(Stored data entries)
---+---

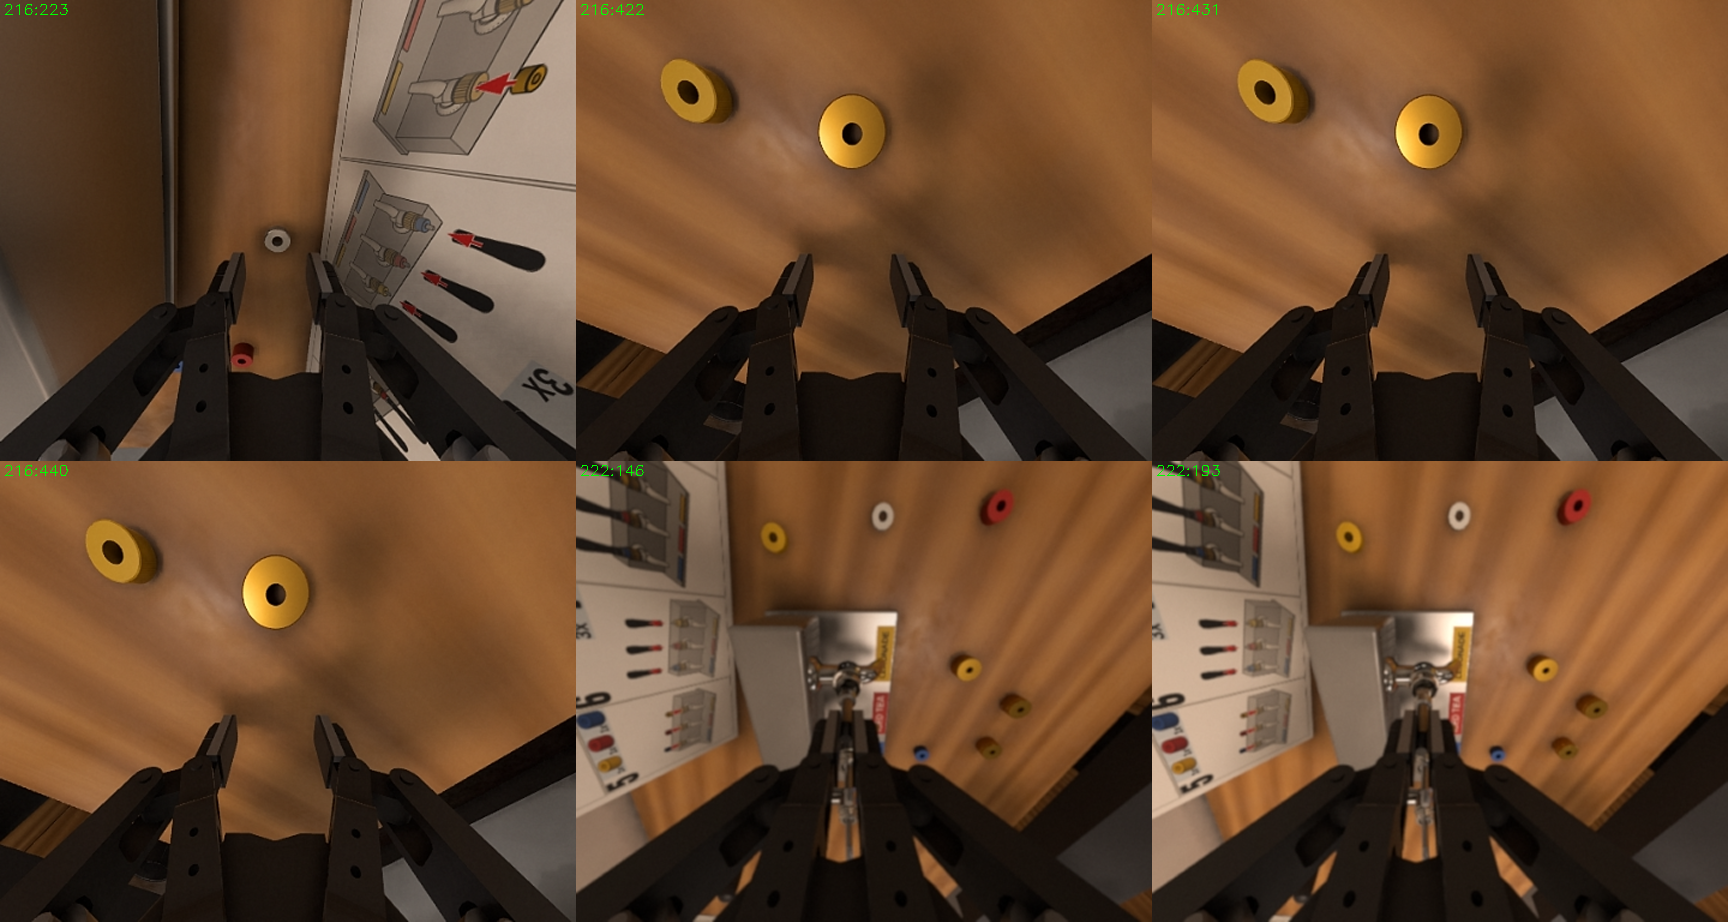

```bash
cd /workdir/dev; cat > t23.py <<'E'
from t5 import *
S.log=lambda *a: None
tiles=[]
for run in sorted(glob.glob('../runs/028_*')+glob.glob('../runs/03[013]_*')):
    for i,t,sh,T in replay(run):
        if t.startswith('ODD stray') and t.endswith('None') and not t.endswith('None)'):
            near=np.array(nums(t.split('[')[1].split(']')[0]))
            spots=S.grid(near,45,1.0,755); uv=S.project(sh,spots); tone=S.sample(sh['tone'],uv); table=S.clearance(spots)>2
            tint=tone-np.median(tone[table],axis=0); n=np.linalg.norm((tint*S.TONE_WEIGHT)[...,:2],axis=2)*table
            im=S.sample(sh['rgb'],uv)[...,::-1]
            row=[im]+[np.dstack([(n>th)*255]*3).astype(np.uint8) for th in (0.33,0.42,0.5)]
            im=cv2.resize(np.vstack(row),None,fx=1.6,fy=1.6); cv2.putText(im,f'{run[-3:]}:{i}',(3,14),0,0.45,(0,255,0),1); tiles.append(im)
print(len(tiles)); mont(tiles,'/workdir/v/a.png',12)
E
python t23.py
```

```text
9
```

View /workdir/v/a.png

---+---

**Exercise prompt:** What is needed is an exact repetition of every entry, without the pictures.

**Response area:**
```bash
cd /workdir/dev; cat > t23.py <<'E'
from t5 import *
S.log=lambda *a: None
tiles=[]
for run in sorted(glob.glob('../runs/028_*')+glob.glob('../runs/03[013]_*')):
    for i,t,sh,T in replay(run):
        if t.startswith('ODD stray') and t.endswith('None') and not t.endswith('None)'):
            near=np.array(nums(t.split('[')[1].split(']')[0]))
            spots=S.grid(near,45,1.0,755); uv=S.project(sh,spots); tone=S.sample(sh['tone'],uv); table=S.clearance(spots)>2
            tint=tone-np.median(tone[table],axis=0); n=np.linalg.norm((tint*S.TONE_WEIGHT)[...,:2],axis=2)*table
            im=S.sample(sh['rgb'],uv)[...,::-1]
            row=[im]+[np.dstack([(n>th)*255]*3).astype(np.uint8) for th in (0.33,0.42,0.5)]
            im=cv2.resize(np.vstack(row),None,fx=1.6,fy=1.6); cv2.putText(im,f'{run[-3:]}:{i}',(3,14),0,0.45,(0,255,0),1); tiles.append(im)
print(len(tiles)); mont(tiles,'/workdir/v/a.png',12)
E
python t23.py
```

```text
9
```

View /workdir/v/a.png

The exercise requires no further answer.